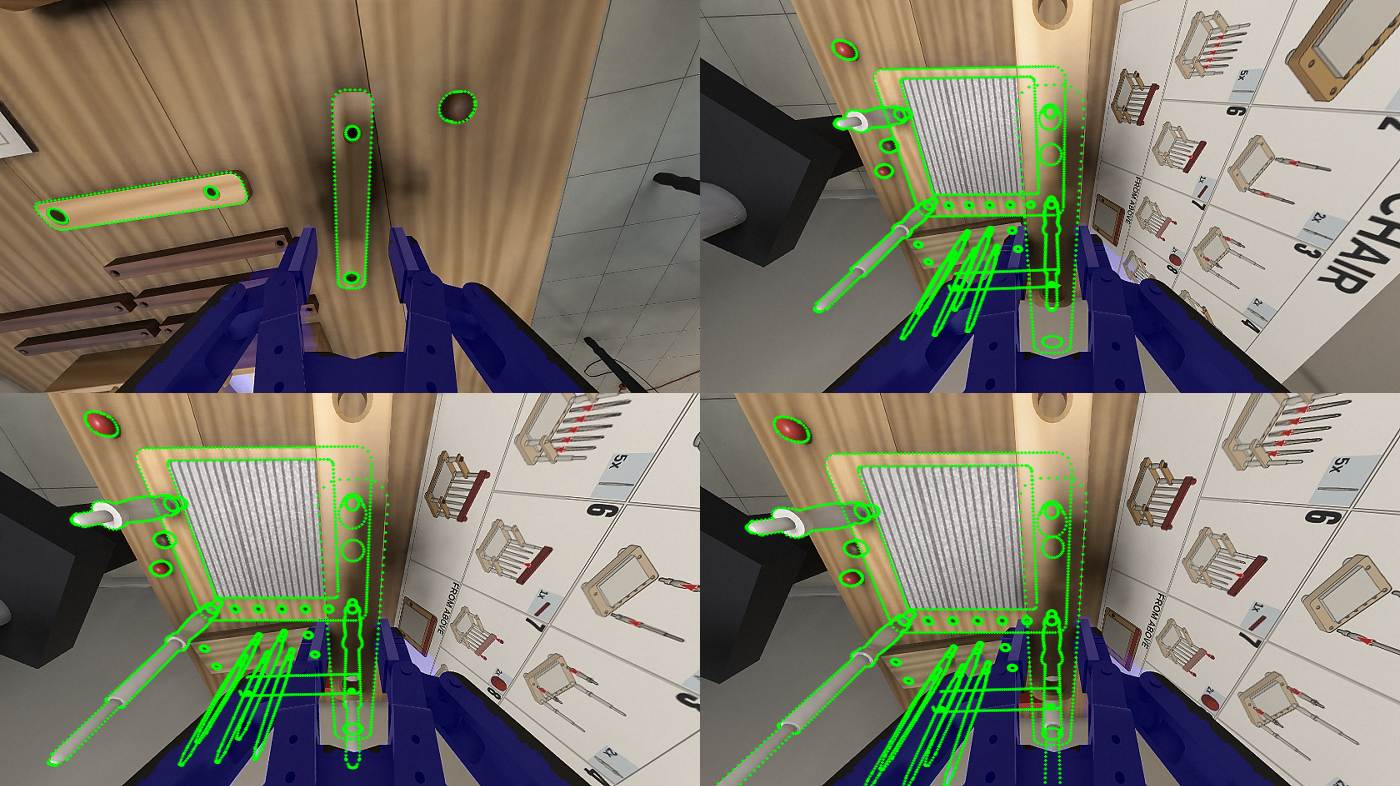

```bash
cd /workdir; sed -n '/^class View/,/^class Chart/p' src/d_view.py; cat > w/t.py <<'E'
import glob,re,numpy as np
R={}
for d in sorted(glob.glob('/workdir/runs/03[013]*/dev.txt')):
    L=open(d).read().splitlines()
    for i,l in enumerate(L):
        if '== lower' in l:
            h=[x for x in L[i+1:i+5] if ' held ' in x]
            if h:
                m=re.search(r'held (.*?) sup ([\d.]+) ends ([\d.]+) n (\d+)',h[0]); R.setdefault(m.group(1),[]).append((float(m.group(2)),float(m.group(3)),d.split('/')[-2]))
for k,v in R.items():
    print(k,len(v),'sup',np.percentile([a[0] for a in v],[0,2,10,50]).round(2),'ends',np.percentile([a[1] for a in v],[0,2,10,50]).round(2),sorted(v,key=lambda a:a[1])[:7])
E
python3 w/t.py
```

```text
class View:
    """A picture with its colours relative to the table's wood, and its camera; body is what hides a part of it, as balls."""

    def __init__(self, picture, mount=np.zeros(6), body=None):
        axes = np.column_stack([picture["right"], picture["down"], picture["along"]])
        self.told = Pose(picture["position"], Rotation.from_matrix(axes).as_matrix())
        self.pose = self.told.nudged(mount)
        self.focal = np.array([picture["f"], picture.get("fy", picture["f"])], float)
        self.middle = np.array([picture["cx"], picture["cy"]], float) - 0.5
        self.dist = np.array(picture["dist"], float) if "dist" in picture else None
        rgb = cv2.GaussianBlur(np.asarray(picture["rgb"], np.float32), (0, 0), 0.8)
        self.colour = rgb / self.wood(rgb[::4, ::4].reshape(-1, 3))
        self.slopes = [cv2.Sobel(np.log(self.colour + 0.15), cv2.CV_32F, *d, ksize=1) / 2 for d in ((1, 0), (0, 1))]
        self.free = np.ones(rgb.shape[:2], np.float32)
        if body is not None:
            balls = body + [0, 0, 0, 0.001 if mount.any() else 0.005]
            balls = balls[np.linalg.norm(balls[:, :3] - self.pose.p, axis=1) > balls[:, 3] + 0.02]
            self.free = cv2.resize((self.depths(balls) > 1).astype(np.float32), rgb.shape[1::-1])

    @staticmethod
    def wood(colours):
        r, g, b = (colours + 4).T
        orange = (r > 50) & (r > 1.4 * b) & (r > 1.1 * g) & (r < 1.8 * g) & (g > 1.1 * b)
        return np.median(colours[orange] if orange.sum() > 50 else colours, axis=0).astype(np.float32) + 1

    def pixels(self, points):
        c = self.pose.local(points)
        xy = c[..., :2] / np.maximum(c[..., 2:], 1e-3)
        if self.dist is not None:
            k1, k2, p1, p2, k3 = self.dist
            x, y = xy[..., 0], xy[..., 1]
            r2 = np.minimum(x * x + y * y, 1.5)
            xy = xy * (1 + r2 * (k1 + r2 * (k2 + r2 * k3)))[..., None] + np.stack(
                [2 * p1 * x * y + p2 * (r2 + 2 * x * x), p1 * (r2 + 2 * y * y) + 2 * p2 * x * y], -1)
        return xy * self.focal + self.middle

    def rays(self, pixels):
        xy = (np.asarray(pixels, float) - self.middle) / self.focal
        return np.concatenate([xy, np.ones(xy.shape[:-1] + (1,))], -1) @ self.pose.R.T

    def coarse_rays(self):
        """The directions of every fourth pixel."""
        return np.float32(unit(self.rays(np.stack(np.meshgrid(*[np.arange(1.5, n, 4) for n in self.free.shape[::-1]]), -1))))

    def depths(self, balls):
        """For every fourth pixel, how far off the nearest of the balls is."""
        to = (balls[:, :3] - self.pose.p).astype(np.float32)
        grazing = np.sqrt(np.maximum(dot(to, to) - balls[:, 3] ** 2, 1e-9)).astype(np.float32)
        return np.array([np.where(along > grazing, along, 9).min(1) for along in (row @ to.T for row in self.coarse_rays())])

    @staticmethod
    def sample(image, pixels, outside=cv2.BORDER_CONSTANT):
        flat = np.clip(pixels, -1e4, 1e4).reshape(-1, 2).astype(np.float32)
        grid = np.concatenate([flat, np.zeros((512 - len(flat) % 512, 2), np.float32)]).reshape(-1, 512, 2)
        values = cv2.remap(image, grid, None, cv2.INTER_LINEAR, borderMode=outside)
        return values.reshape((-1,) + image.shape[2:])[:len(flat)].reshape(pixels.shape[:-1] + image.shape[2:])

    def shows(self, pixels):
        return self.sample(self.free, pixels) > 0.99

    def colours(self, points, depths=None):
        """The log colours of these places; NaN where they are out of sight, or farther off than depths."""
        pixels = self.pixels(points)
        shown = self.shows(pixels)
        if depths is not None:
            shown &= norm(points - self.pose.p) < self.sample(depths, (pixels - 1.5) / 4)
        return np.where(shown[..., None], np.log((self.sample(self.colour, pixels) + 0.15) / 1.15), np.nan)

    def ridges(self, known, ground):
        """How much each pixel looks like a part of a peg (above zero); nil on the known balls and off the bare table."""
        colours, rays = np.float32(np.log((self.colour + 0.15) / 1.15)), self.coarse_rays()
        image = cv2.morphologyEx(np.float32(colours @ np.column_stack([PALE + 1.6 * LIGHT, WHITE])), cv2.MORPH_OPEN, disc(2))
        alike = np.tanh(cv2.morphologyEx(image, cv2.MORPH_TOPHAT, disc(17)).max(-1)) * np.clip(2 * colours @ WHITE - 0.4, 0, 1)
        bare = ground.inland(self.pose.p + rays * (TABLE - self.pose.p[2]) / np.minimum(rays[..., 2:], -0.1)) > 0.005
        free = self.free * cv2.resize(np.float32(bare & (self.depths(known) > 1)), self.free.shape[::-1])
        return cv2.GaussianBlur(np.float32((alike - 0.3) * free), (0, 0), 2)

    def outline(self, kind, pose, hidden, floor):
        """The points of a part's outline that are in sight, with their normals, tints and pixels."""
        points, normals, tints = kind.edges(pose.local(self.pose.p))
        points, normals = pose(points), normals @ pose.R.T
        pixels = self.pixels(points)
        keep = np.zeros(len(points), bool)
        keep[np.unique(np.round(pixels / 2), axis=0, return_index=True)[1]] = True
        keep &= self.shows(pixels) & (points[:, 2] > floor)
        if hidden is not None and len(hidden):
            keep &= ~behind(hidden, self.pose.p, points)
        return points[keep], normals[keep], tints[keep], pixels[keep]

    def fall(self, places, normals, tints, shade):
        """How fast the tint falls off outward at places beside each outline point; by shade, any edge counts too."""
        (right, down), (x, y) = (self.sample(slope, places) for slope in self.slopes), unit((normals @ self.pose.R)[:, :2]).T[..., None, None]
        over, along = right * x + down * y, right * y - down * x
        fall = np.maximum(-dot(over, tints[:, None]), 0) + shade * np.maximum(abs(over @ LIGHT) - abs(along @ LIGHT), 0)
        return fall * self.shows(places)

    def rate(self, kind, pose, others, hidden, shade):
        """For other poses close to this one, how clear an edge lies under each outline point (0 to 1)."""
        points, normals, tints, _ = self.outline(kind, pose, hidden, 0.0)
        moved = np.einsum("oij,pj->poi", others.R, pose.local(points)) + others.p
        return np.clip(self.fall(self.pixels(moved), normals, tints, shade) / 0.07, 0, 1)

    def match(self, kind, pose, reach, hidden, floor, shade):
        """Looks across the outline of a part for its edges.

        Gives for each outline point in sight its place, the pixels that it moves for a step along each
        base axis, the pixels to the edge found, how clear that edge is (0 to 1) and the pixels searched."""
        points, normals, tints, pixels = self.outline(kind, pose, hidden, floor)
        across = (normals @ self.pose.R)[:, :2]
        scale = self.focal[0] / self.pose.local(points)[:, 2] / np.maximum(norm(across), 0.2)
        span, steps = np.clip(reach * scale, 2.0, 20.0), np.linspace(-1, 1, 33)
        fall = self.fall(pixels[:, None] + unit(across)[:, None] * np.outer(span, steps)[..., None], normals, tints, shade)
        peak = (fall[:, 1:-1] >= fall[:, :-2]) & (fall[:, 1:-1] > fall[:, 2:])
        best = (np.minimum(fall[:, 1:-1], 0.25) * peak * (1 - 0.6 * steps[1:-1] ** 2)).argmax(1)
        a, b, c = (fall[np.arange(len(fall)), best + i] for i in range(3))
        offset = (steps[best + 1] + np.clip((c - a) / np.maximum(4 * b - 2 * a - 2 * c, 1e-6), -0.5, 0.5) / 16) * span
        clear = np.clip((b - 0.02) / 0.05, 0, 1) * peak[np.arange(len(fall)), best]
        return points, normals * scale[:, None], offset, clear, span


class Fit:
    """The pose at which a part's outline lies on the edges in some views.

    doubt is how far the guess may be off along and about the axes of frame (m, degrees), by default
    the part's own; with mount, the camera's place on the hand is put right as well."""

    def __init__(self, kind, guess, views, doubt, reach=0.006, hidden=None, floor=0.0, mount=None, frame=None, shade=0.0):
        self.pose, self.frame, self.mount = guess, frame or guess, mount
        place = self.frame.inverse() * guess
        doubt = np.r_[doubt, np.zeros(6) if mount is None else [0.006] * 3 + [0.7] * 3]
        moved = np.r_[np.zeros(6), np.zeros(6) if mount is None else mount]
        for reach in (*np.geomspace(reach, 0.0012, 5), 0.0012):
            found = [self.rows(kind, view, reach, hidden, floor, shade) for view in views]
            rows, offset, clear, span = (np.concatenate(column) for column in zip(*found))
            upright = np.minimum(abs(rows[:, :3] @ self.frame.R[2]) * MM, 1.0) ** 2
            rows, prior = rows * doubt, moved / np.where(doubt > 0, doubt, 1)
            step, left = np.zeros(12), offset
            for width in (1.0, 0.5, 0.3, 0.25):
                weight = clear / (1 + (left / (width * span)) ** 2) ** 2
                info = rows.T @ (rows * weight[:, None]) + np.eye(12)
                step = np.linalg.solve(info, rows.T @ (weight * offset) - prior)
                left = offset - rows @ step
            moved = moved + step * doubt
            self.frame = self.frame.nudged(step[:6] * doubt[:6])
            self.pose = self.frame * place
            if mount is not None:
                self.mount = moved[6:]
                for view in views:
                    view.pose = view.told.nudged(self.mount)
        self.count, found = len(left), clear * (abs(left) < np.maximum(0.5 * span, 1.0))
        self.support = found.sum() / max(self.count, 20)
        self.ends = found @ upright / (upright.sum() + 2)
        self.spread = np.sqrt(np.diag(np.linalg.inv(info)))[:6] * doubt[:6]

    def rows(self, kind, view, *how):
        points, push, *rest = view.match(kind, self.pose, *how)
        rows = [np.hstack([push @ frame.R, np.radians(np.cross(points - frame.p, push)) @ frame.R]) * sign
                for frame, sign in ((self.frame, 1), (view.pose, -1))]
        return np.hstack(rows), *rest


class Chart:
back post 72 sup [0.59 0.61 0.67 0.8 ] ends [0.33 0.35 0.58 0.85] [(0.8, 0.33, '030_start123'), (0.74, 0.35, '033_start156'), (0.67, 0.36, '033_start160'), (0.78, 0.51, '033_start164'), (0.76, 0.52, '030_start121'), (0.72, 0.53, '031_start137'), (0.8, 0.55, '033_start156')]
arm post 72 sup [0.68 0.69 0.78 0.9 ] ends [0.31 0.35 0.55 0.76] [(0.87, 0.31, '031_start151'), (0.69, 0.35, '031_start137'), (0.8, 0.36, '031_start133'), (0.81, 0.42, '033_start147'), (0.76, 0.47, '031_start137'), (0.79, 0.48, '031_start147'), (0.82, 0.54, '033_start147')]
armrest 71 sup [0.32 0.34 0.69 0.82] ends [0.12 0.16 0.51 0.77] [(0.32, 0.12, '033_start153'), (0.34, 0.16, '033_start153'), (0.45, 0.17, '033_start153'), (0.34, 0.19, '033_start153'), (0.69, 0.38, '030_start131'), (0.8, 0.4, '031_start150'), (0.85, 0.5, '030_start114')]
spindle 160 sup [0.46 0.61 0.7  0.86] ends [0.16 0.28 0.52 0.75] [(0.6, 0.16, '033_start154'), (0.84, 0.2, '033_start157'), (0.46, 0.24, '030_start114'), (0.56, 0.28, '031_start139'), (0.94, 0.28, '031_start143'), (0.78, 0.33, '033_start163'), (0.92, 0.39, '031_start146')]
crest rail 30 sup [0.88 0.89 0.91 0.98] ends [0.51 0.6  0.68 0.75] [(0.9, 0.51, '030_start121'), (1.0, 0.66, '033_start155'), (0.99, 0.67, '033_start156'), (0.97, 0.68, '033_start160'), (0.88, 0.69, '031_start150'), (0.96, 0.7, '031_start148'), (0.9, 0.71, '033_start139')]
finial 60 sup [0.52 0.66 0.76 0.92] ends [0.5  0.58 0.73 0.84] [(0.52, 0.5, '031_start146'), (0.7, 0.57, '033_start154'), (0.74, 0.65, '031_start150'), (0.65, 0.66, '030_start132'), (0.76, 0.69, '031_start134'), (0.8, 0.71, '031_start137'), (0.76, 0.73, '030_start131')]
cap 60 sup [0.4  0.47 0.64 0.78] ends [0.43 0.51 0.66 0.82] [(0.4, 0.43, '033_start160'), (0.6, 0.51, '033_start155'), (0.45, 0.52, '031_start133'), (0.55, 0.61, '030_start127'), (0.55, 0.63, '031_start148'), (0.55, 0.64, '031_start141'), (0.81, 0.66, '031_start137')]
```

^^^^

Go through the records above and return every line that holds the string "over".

        over, along = right * x + down * y, right * y - down * x
        fall = np.maximum(-dot(over, tints[:, None]), 0) + shade * np.maximum(abs(over @ LIGHT) - abs(along @ LIGHT), 0)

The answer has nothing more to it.